You can't do any scientific study on gender identity unless somebody decides what defines the different gender identities

Well that's kind of the problem with stuff that goes on in the brain.

If are diagnosing someone with depression you don't do it by a blood test. You rely on the patients own self reported symptoms.

WhenSheWasBadSheWasHorrid · 03/09/2015 18:07

Hi slug - I'm just glad this is on the Internet, that way no one can see the dictionary I keep referring to Grin

YonicScrewdriver · 03/09/2015 18:09

When, but those symptoms are codified. The patient gets a questionnaire and rates their feelings in answer to various questions. "Do you look forward to things more/less/the same as before" eyc.

YonicScrewdriver · 03/09/2015 18:11

Is there a similar questionnaire for gender identity?

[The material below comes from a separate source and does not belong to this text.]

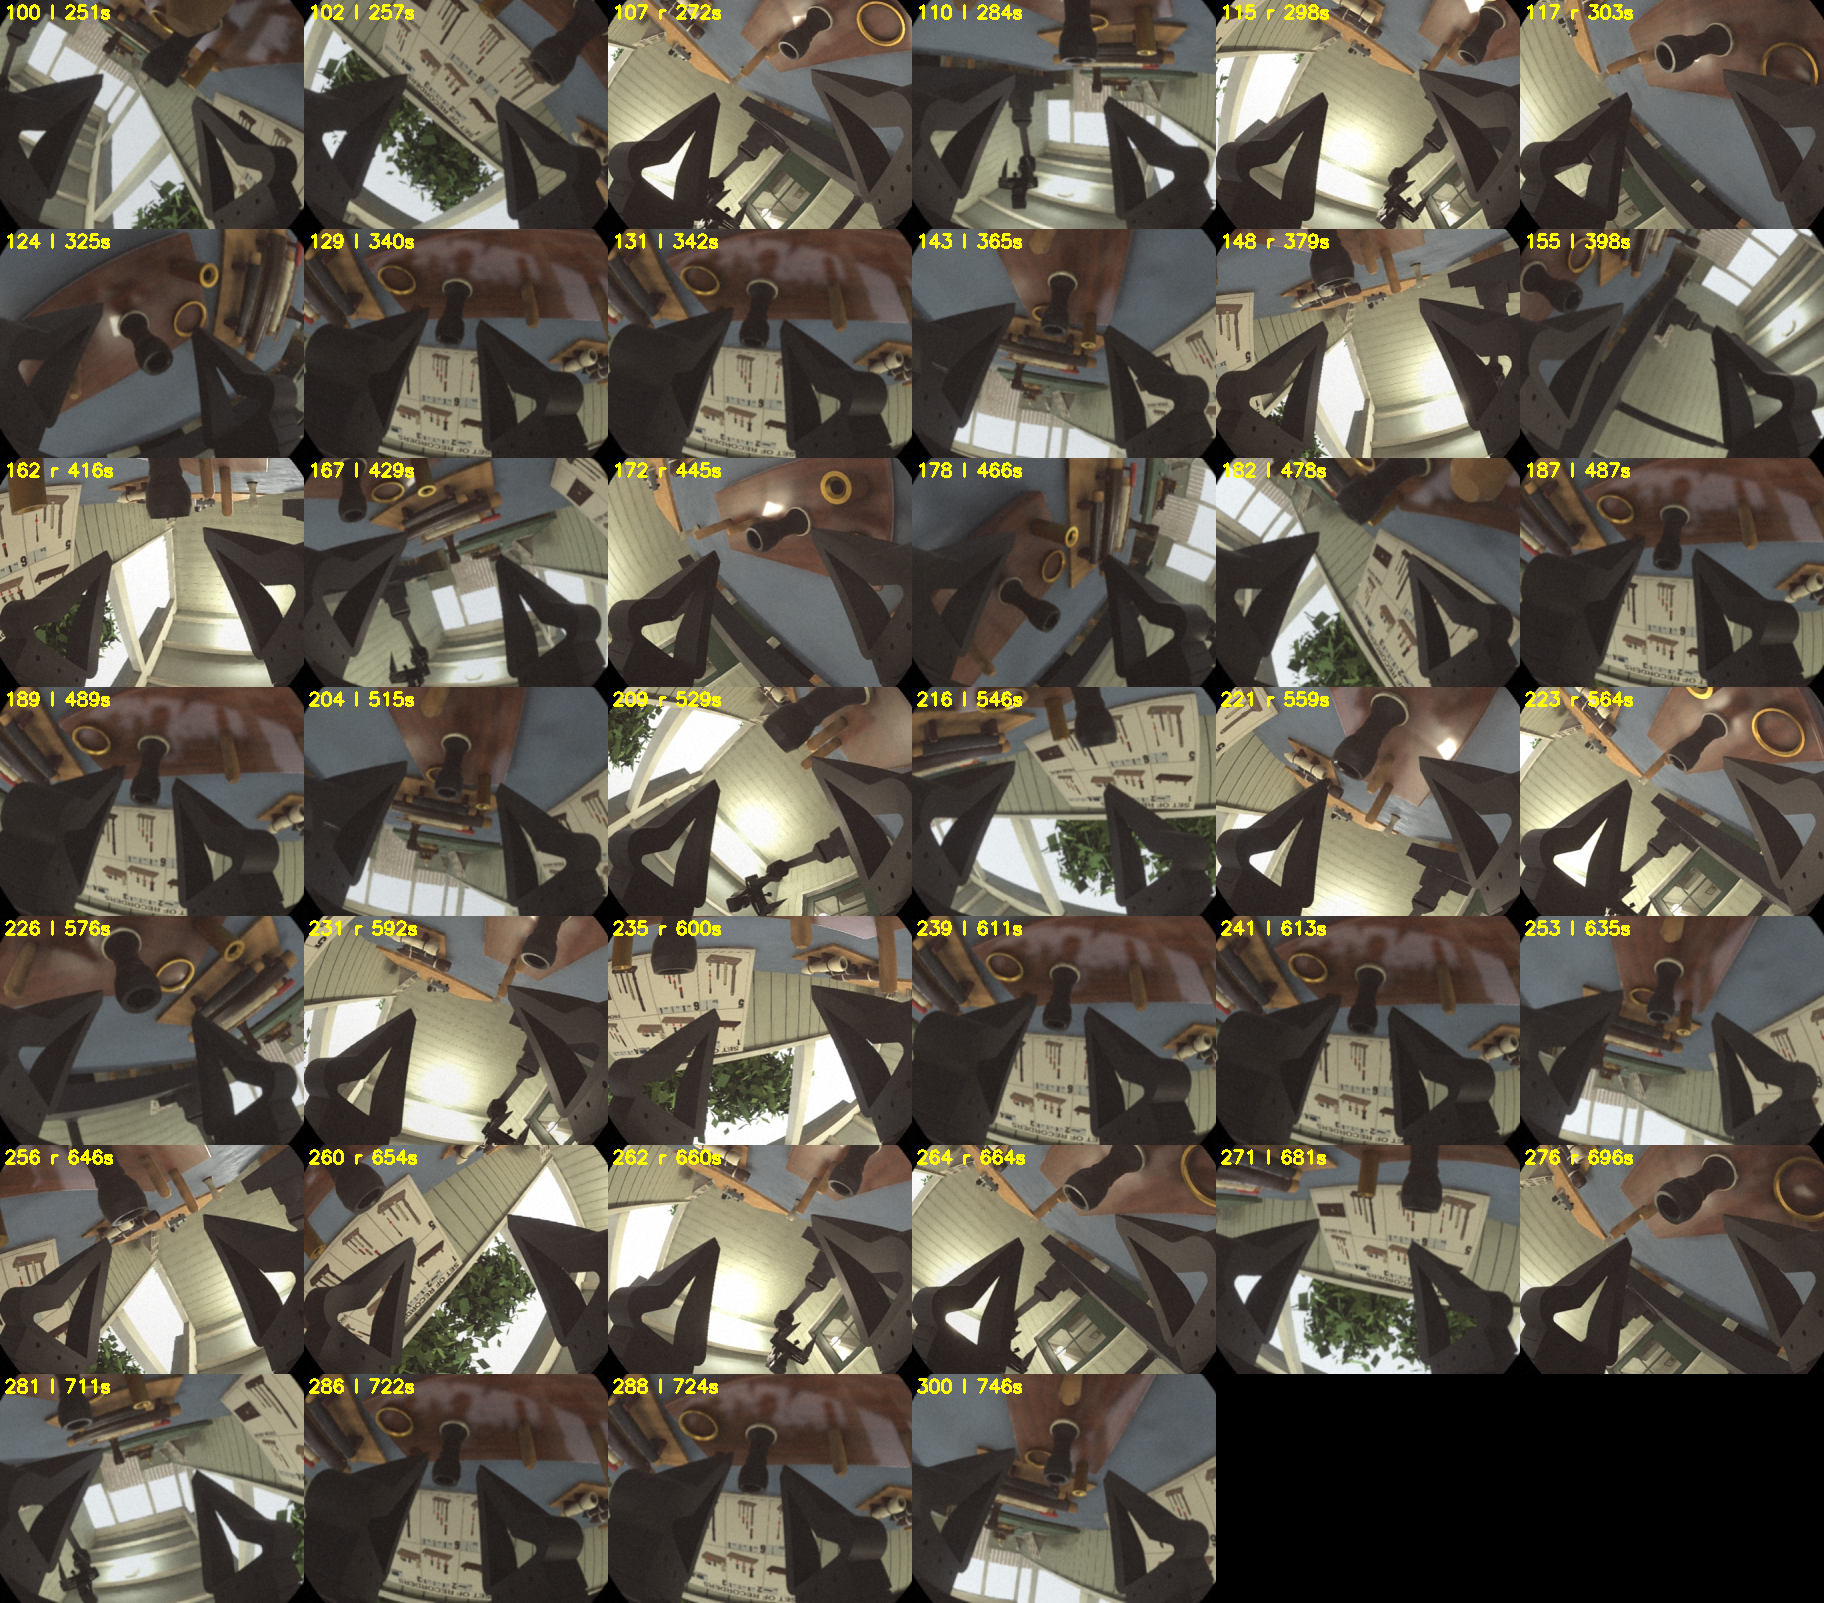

What questions does it ask? What score means matched/mismatched/neutral?

The PND checking one that health visitors used to ask had 16-20 questions IIRc.

jennyorangeberry · 03/09/2015 18:16

Yes, as Yonic says. There is a social definition of what depression is. You can't self report that you have depression if you think depression is a blue bicycle stored in a shed. You have to be self reporting symptoms from the agreed current definition.

WhenSheWasBadSheWasHorrid · 03/09/2015 19:03

yonic

I have a sneaking suspicion its quite an in depth process.
Definitely harder to get hormones for sexual dysforia than to get antidepressants.

jennyorangeberry · 03/09/2015 19:14

A gender identity isn't the same thing as being diagnosed with sex dysphoria.

Having a gender identity is not a medical condition. Having sex dysphoria is a medical condition which requires diagnosis.